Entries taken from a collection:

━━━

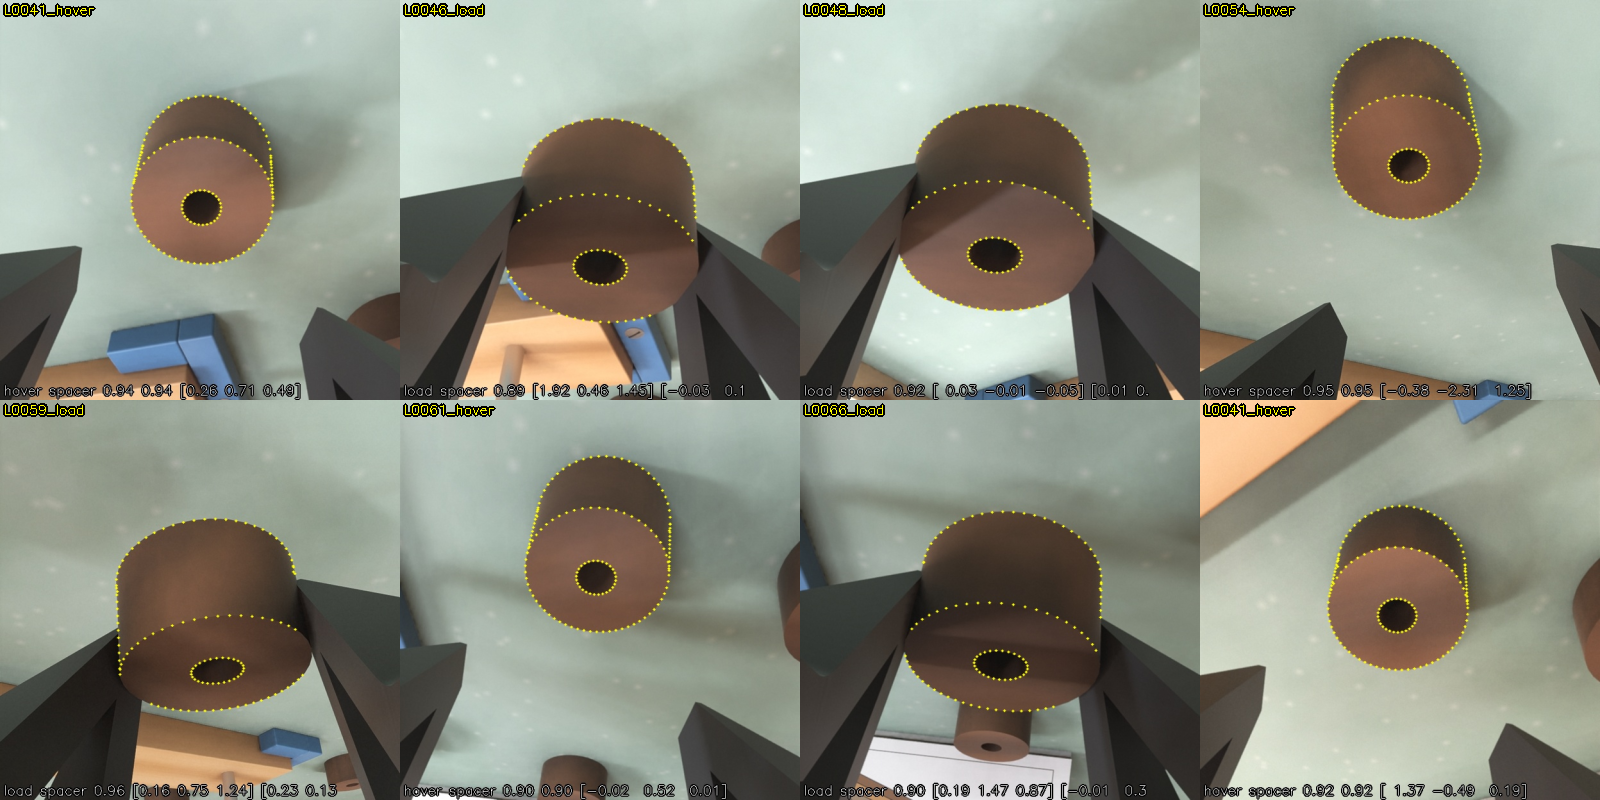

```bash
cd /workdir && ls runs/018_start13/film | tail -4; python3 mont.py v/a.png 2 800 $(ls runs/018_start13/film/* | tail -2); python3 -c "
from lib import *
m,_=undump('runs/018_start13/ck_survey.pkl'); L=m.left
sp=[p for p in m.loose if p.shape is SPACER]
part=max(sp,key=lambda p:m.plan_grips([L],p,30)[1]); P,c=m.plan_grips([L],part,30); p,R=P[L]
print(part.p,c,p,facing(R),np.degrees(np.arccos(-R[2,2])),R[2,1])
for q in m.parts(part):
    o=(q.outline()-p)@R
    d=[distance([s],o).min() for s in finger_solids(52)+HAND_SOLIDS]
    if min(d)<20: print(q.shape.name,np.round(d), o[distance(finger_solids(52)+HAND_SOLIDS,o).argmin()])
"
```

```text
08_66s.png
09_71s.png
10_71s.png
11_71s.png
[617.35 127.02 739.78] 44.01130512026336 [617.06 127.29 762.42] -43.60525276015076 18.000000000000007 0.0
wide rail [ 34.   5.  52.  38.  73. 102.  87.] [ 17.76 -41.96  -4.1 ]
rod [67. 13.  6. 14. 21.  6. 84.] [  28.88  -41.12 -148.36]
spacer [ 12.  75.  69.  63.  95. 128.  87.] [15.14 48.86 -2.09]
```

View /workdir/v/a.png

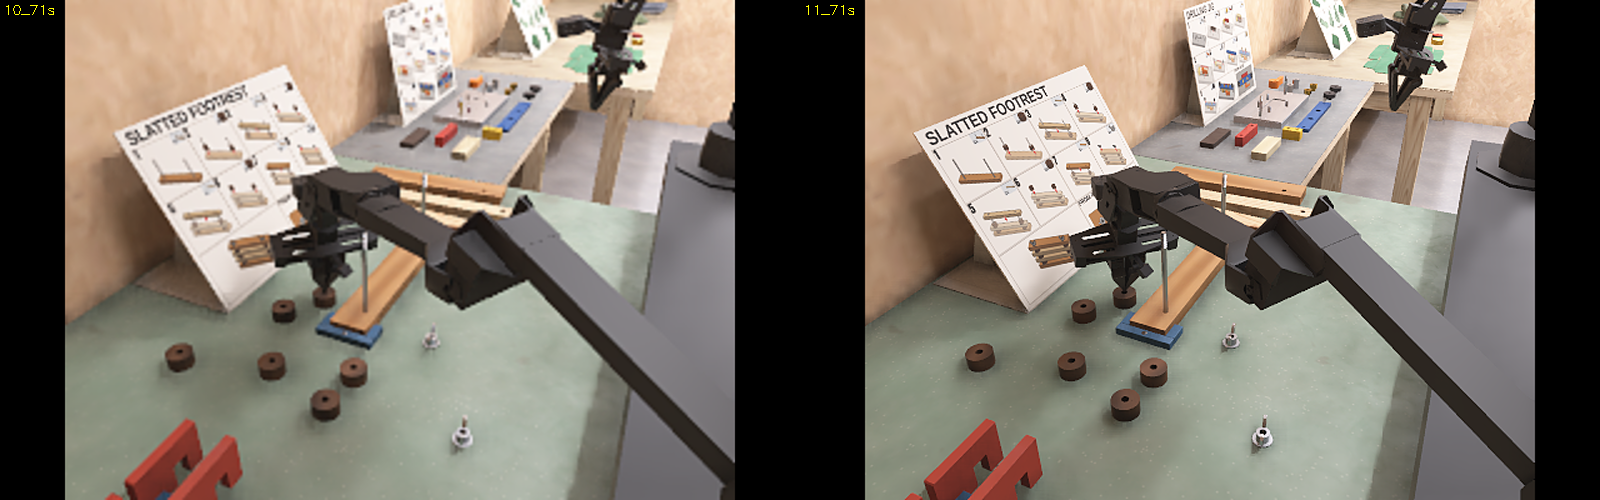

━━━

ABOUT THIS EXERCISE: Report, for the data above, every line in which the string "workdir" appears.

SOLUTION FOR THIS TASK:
cd /workdir && ls runs/018_start13/film | tail -4; python3 mont.py v/a.png 2 800 $(ls runs/018_start13/film/* | tail -2); python3 -c "
View /workdir/v/a.png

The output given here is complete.